When Smith reached out earlier this year, Gavilanez told him that she wouldn’t be able to play along with the group. She asked if she could contribute visual art instead.
In the video, a row of women freeze mid-movement, lifting their full skirts against a swirling rainbow background. She called it an homage to her own Latinx heritage, and to New Haven’s kaleidoscopic Latinx community. She added that through the difficulties, she has remained grateful for her teachers.
“They’re taking care of us, but no one is taking care of them,” she said.
“We Are Still Movers And Shakers”
Students on Thursday's call. Screenshot from Zoom.
In the meantime, the video is giving both students and teachers a template for future projects as school remains online. Thursday, close to 150 teachers and students gathered in one-inch boxes, their bedrooms, kitchens and learning spaces expanding behind them. Several suggested that the video format might open up new opportunities for dance, poetry, creative writing and the performing arts in addition to music.
“This is just one way that we can put it out there and say, we are still here. we are still here, and we are still movers and shakers in the community,” Alfred said.
Students also praised the project, many excited to see their peers performing for the first time in 10 months.

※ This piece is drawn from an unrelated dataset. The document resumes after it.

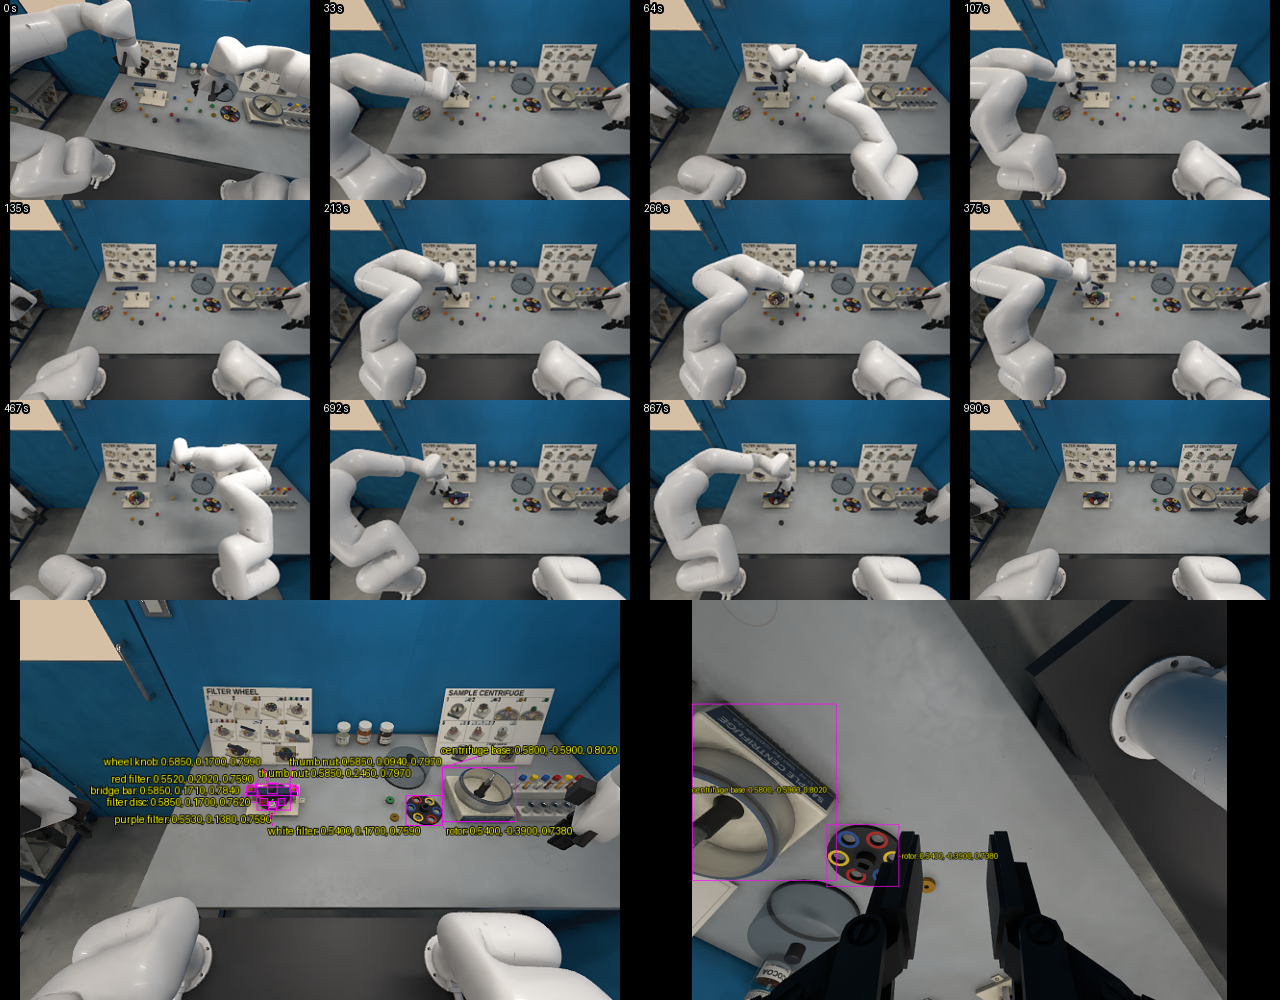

Singer Vanessa Rivkin, who helped carry Puente’s spirit right into 2020, noted that students “have to get over your insecurity” and remember that they are still part of an ensemble.
Senior Ajibola Tajudeen suggested that the video was proof Co-Op could handle a prerecorded school musical or dramatic performance. Last year, Tajudeen was poised to play Angel Dumott Schunard in the school’s production of RENT when the play was cancelled. Naiyara Diaz, who was also part of the show, echoed the request.
“Aji, I am here for this!” wrote theater teacher Christi Sargent.
“Well look at God!” Tajudeen responded. “Amen.”